El hombre tenía un talento, tan profundo, para pintar como si vastos paisajes de conocimiento anidaran en su mente y en su corazón. Sólo necesitaba una dosis, muy pequeña, de magia e ilusión para extraer los pensamientos y sentimientos más ocultos desde su interior y, así, plasmarlos en sus lienzos. Tenía la propiedad de captar detalles insignificantes de su entorno, otorgándoles vida en forma de leyendas con sus pinceladas multicolores.
Muchas veces, lo vi pintando en la plaza del barrio y siempre tuve la impresión de que acariciaba recuerdos muy antiguos que quizás su mente quería desterrar, pero que su alma se las ingeniaba para reinventarlos y renovarlos, día a día.
Entre pincelada y pincelada, se distanciaba un poco de sus lienzos, los observaba. Elevando su mirada al horizonte, se quedaba mirando, y su vista seguía algo invisible para mí, pero era como si él contemplara una bandada de pájaros migratorios que venían de otros mundos, y lo envolviera en una borrachera de inspiración. Transcurrido ese momento, retomaba sus pinceles y como si el mundo volara velozmente y se le fuera a escapar de sus manos, se mimetizaba con el lienzo y comenzaba a pintar lo que yo supongo le obsequiaban esas aves.

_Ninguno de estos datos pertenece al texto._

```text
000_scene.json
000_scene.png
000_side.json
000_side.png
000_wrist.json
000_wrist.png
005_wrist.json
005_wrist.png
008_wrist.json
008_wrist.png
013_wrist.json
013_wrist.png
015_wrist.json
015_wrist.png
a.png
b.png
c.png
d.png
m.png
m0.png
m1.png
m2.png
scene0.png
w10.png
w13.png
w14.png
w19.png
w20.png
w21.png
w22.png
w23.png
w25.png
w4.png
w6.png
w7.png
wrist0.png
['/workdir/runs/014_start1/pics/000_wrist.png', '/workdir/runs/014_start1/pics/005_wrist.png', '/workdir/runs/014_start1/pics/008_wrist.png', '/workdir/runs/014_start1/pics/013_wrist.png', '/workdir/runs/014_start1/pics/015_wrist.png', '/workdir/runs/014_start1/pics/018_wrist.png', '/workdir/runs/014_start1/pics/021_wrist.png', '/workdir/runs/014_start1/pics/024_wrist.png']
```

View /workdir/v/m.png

Un día, el hombre que dibujaba sus ilusiones - en esas telas vírgenes - desapareció de la plaza. Así, pasó un tiempo hasta que lo volví a ver sentado en uno de sus bancos. Me acerqué y le dije:
-¡Buenos días! Hace tiempo que no lo veía. ¿Cuál es su nombre?

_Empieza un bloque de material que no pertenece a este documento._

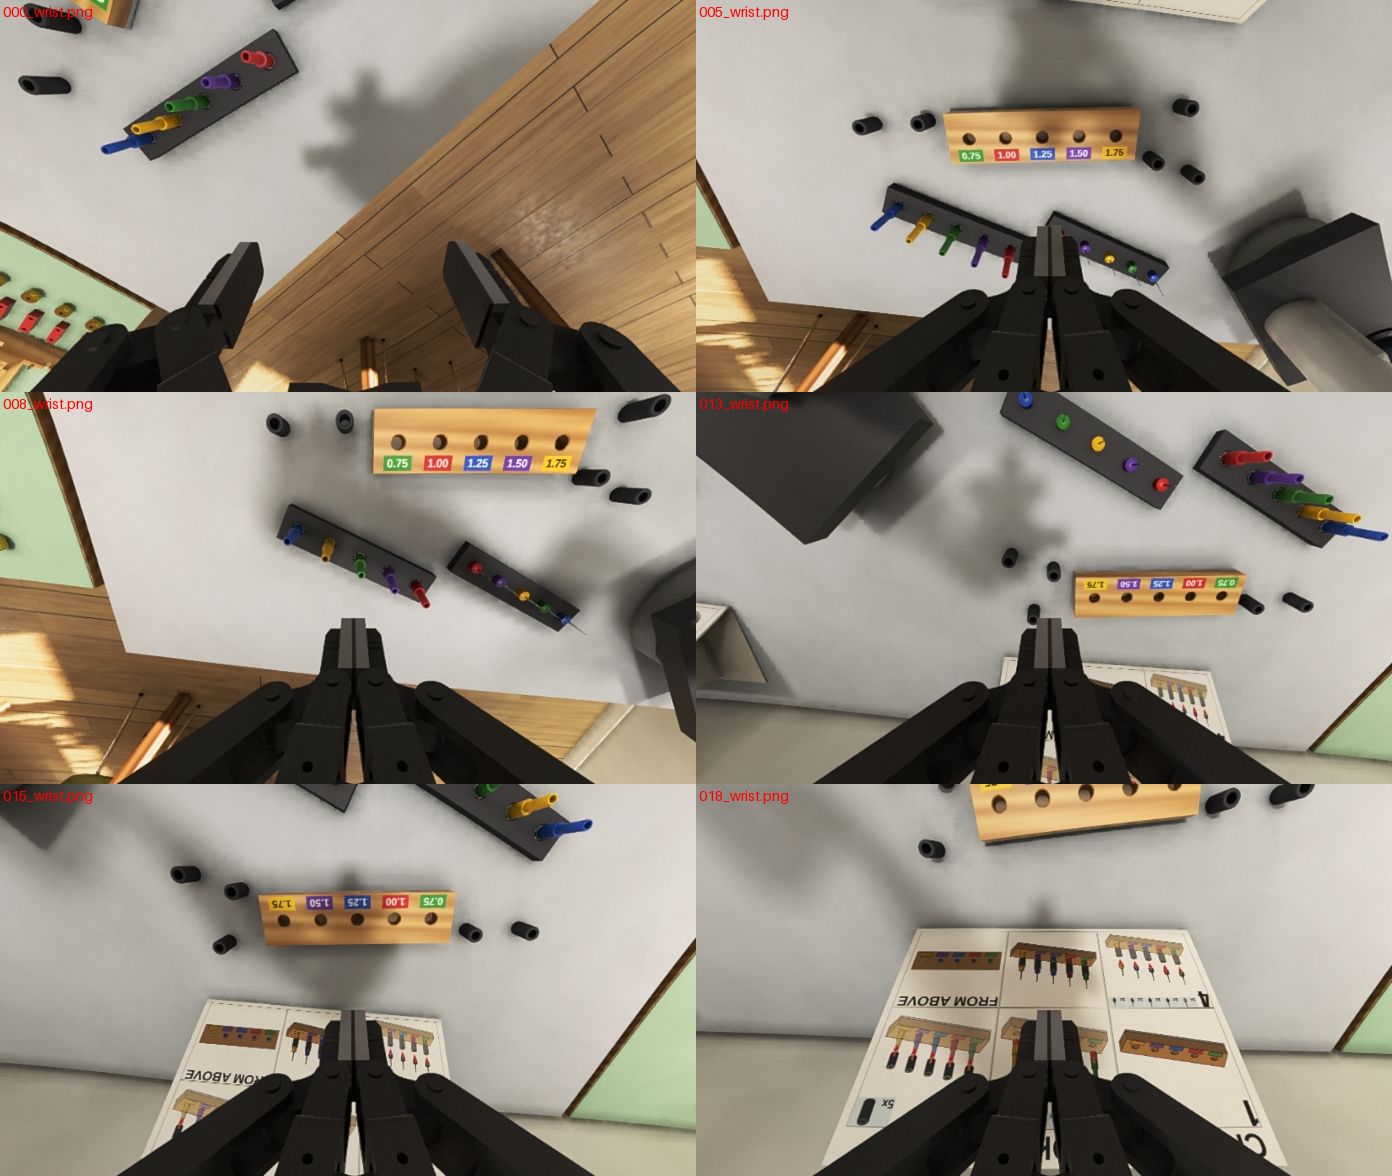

Me miró, y descubrí sus ojos negros como la noche e intensos como la pasión; unas enormes pestañas largar y onduladas los enmarcaban. Una sonrisa luminosa adornaba su cara.

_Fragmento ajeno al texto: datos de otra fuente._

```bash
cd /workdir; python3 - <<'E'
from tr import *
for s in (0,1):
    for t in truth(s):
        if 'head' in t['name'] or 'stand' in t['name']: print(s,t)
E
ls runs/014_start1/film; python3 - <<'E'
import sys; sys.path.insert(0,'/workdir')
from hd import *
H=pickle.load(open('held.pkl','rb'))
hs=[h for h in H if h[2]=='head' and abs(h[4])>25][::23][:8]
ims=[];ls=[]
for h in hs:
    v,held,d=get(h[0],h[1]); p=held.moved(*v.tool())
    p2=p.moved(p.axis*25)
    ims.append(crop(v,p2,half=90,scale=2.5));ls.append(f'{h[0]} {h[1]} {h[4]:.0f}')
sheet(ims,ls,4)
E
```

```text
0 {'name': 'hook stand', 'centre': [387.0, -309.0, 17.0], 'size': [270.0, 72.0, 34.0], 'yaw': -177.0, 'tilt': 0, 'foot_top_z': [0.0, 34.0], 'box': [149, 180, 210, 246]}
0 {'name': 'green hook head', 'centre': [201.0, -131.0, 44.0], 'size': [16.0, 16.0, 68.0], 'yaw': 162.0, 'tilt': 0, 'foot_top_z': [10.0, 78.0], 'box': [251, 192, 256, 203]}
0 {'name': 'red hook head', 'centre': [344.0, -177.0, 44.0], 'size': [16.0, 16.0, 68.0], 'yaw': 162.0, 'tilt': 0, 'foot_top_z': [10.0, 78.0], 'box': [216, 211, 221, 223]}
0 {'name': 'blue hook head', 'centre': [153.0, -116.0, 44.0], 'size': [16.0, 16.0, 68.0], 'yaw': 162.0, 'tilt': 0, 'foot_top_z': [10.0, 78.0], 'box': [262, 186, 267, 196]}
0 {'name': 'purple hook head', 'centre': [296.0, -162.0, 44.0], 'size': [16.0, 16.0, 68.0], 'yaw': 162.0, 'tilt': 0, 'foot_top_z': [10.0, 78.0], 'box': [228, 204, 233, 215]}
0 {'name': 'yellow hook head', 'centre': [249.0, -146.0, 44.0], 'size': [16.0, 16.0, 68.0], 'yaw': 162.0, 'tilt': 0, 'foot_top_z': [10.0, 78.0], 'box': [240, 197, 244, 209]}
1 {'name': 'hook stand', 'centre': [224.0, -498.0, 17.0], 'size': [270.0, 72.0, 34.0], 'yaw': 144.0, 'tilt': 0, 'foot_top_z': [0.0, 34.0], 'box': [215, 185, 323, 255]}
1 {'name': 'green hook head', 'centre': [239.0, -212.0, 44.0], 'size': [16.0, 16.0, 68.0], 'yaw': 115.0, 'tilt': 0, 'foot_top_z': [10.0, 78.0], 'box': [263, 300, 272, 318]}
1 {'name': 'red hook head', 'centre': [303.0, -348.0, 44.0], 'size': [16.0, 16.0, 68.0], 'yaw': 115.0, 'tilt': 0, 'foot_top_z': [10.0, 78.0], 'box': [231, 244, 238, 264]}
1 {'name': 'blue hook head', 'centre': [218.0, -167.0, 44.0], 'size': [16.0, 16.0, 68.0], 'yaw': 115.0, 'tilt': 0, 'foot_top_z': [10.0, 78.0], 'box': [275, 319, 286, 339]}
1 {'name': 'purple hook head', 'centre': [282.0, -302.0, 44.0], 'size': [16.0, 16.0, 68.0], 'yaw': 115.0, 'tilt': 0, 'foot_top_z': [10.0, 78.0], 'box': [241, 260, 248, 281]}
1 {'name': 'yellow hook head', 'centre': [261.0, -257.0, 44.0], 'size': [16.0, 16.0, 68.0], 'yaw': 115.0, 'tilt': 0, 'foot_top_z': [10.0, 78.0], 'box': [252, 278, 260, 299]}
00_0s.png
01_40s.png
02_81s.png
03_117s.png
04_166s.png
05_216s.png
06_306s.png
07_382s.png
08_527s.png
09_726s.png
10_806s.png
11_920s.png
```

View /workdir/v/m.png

-Me llamo Mario, y no, ya no pinto aquí.
Lo seguía observando, esperando que dijera algo más. Enseguida, añadió:
-Antes, me inspiraba en el horizonte, veía figuras que volaban en el cielo, entre las nubes. Sin embargo, un día, fue como si el viento del desastre comenzara a soplar sobre mí, opacando mi imaginación y cegando la capacidad de poder captar lo que antes atrapaba con tanta facilidad. Me sentí desolado, mi interior moría, y mi corazón estaba tan destrozado que lo único que sentía era como si el fuego grabara un dolor muy intenso en todo mi ser. Desesperado ante tanto desconcierto, me entregué a una borrachera sin memoria y, así, pasaron varios meses. Una mañana, desperté como de un letargo; estaba tirado sobre el piso de granito del patio de mi casa. Observé que de éste brotaban figuras que me invitaban a pintarlas. Retomé la pintura cuando tomé consciencia de que un nuevo universo de signos se abría ante mí.
Yo miraba extrañada, mis oídos no daban crédito a lo escuchado. Él, notando mi asombro, añadió:
-Venga a mi casa y le muestro. Vivo cerca de aquí.
Intrigada, lo seguí. En efecto, las paredes del patio de su casa estaban vestidas con elementos multicolores de gran belleza estética. Él notó mi sorpresa y acotó:
-Sabe, le diré algo: durante mucho tiempo pensé que la inspiración - en mí - se originaba de una sola fuente. Luego de lo que me aconteció en la plaza, aprendí a aceptar, a compartir y a agradecer lo que la vida me ofrecía con humildad y cariño.
Volvió a mirarme por unos segundos. Después, dirigió su vista al suelo, tomó un lienzo, lo colocó en el caballete y, ante mi mirada atónita, lanzó pinceladas sobre la tela blanca que esperaba, ansiosamente, ser seducida. Mario plasmó - con facilidad indescriptible - una pintura fascinante. Posteriormente, como si se hubiese acordado de que yo estaba ahí, preguntó:
-¿Le gusta?
-Sí, mucho. –Contesté.
-¿Y a usted, le satisface? –Demandé.
Me contempló con toda la profundidad de sus ojos negros y como meditando cada palabra que iba a pronunciar dijo:
-Buscar la satisfacción es alejarla. Ella es como el horizonte: si pretende aferrarse a ella, se retira a medida que camina. Por el contrario, si se olvida de que existe, llega. Sólo es imprescindible entregarse a alguien o a algo con verdadero amor.